This worked!
DB::connection()->disableQueryLog();
But what do you think about my code to import csv files like that way?
Not on topic but if you are the women on the picture, you are really beautiful.
eriktisme said:
Not on topic but if you are the women on the picture, you are really beautiful.
Smooth man. Really smooth. Help her or him (its irrelevent this is a coding forum not pof) with their issue and win her or his love!
merkabaphi said:
But what do you think about my code to import csv files like that way?
I prefer query builder or raw queries over eloquent while working with large data.

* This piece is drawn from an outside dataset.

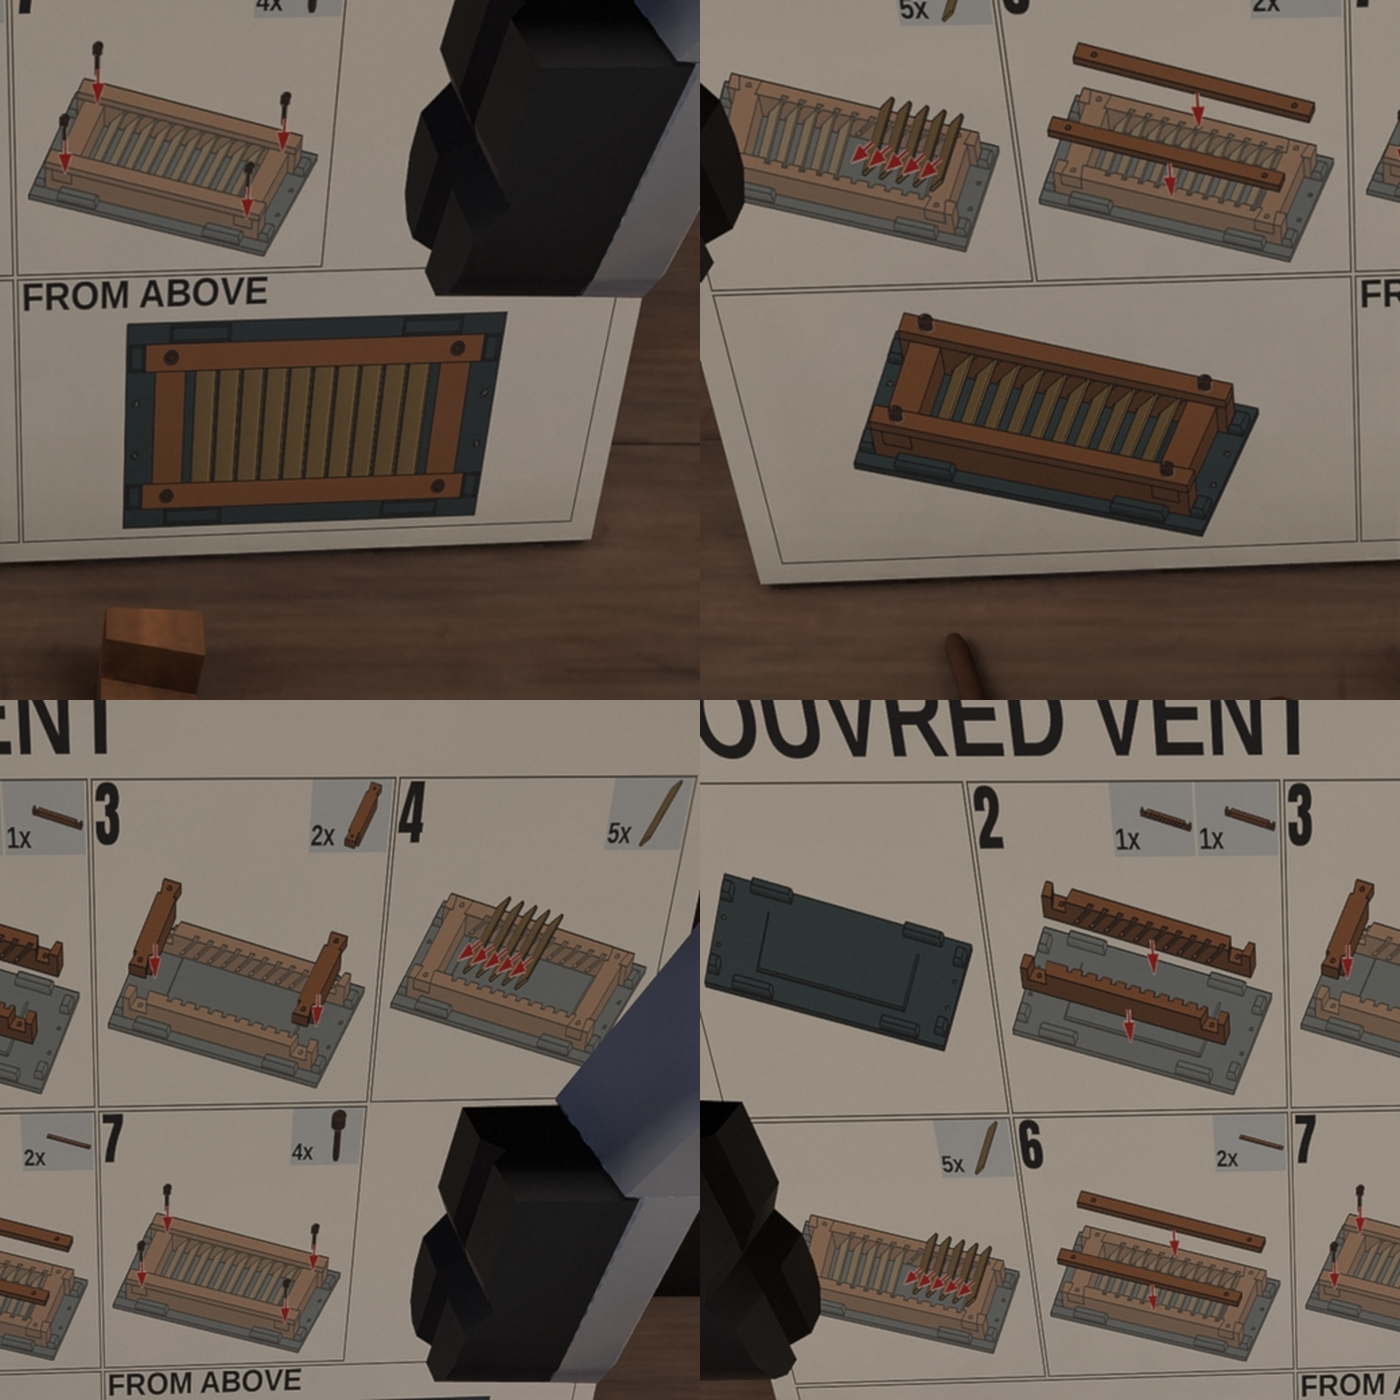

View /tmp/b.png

If it's a one off thing, you can use Sequel Pro / PHPMyAdmin (or other interface depending on what database implementation you are using) to import it into the database directly
But if not I would go with what mgsmus said, and just query the database directly
And I think you are reassigning the $product variable on each loop (array -> Eloquent)? And doing an unneccessary Product::find in the else section because it should already be found if the 'if condition' failed.
eriktisme said:
Not on topic but if you are the women on the picture, you are really beautiful.
Keep it professional, please.
Why don't you run the import as a Queue
? And if the import is just locally, you can write your own artisan command and trigger it in the console, instead of hitting the server.
2 things that will help:
Save memory by loading the csv file one row at a time instead of loading the whole thing into one big array in memory. goodby/csv would work, personally I like ddeboer/data-import.

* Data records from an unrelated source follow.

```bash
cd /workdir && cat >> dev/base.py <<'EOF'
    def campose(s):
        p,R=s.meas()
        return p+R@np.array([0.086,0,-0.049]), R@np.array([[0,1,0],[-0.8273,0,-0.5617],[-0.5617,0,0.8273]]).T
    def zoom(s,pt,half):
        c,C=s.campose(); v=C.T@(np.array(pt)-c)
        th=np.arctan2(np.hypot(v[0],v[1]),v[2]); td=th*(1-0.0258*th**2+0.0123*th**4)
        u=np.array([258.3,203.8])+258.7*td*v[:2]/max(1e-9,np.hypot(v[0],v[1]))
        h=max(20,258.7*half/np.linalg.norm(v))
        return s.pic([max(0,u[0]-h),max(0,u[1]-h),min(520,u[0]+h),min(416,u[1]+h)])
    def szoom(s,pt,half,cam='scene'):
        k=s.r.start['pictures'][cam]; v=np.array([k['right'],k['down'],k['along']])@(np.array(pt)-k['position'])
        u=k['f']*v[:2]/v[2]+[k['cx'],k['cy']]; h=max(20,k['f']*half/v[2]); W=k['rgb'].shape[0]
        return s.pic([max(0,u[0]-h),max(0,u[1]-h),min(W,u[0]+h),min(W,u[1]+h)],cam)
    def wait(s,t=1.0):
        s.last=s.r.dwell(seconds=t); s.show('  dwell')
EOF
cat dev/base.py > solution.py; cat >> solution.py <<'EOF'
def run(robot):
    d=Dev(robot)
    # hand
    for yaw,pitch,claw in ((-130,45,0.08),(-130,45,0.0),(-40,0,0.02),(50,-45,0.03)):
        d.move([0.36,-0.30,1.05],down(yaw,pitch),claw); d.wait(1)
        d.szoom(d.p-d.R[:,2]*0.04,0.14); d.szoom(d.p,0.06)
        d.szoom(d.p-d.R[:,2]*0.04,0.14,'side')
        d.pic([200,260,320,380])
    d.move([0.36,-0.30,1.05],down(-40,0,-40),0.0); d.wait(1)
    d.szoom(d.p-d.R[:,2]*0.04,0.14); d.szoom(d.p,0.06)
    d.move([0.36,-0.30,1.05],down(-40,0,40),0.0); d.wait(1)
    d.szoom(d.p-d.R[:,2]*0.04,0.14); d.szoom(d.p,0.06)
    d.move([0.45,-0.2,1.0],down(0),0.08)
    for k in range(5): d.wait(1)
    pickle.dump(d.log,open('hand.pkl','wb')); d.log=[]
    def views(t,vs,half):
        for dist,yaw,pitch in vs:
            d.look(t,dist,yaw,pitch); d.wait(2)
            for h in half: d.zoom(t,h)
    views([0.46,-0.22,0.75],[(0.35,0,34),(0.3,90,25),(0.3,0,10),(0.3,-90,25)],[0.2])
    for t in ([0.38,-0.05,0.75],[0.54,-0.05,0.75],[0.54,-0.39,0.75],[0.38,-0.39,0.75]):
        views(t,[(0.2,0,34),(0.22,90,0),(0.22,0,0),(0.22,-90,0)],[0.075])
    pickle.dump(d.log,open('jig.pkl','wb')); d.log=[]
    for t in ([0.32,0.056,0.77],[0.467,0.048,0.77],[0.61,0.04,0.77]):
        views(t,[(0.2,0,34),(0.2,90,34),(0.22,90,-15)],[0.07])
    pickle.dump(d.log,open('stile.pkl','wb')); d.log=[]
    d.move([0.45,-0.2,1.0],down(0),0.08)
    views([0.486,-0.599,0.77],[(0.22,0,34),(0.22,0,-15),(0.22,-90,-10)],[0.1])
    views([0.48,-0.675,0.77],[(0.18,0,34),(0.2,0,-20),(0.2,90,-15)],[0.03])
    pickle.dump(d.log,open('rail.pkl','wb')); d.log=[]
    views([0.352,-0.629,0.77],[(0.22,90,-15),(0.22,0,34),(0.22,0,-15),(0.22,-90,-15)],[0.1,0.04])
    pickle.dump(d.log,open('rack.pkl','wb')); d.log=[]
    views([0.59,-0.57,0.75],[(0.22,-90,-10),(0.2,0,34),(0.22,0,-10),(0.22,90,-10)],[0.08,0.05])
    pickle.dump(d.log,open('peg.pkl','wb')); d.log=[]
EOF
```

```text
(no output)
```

Speed up the database by using prepared statements. Laravel will not help you here but it's easy enough just to use PDO for something this simple (unless your Product model is doing something complicated).
$select_stmt = DB::getPdo()->prepare('SELECT id FROM products WHERE sku = ?');
$insert_stmt = DB::getPdo()->prepare('INSERT INTO products(price, old_price) VALUES(?, ?)');
$update_stmt = DB::getPdo()->prepare('UPDATE products SET price = ?, old_price = ? WHERE id = ?');
foreach($products as $key => $product)
{
$select_stmt->execute([ $product['sku'] ]);
$id = $select_stmt->fetchColumn();
if ($id === false)
{
$insert_stmt->execute([ $product['productPrice'], $product['productOldPrice'] ]);
}
else
{
$update_stmt->execute([ $product['productPrice'], $product['productOldPrice'], $id ]);
}
}
100 times faster is to use MySQL's "LOAD DATA IN FILE" :)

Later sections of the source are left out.